I chose to review a paper by Milo, Itzkovitz, Kashtan, Reuven, Levitt, Shen-Orr, Ayzenshtat, Sheffer, and Alon titled “Superfamilies of Evolved and Designed Networks.” This paper tackles the problem of how to characterize networks despite vast differences in scale. It accomplishes this by identifying “network motifs” within the structure of various networks. Here a network motif is one of the thirteen directed graphs possible on three nodes or triad. The figure below shows the 13 possible triads.
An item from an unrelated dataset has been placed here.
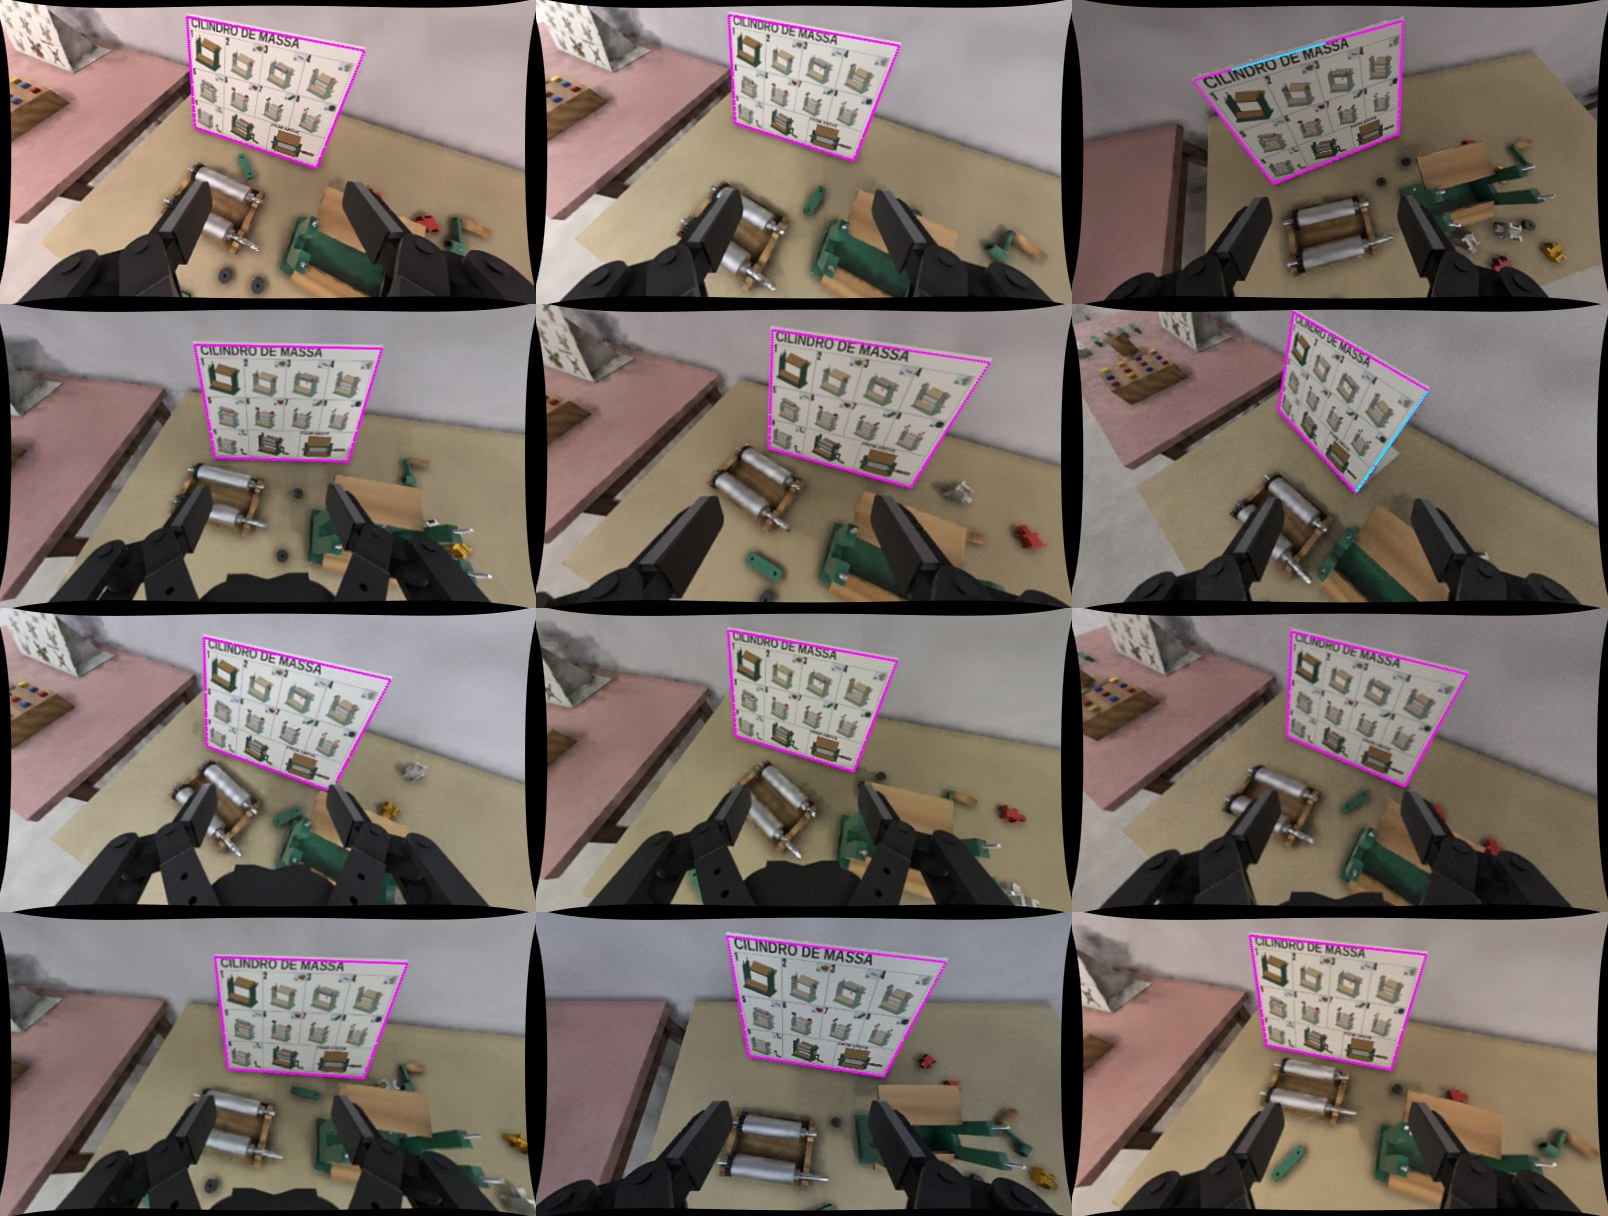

Milo et al. analyzed networks present in different bacteria, larger organisms like fruit flies and worms, the world wide web, social networks, and finally models of different languages. These networks fell into four “superfamilies” with the world wide web and social networks showing similar structure and the other categories of networks showing similarity within themselves. These “superfamilies” were characterized as having different relative mixes of the various triads. For instance, the networks within bacteria had triad #7 more often than expected if the graph were a random graph. Triad # 7 represents a “feed forward” loop which is used to react to changes in the environment. Triad #10 was more present in networks describing the internal workings of larger organisms. This triad as well as triad #9 represent a two node feedback system that is regulated by a third node. The world wide web and social networks had similar structures with the “clique” triad (triad #13) most prevalent. As a side note, this family of networks had few triads that violated triadic closure (triad #6). Finally networks analyzing languages showed that the triads 7 -13 were underrepresented compared to a random graph, possibly because of the way words belong to certain categories and meaningful clauses have words from many categories.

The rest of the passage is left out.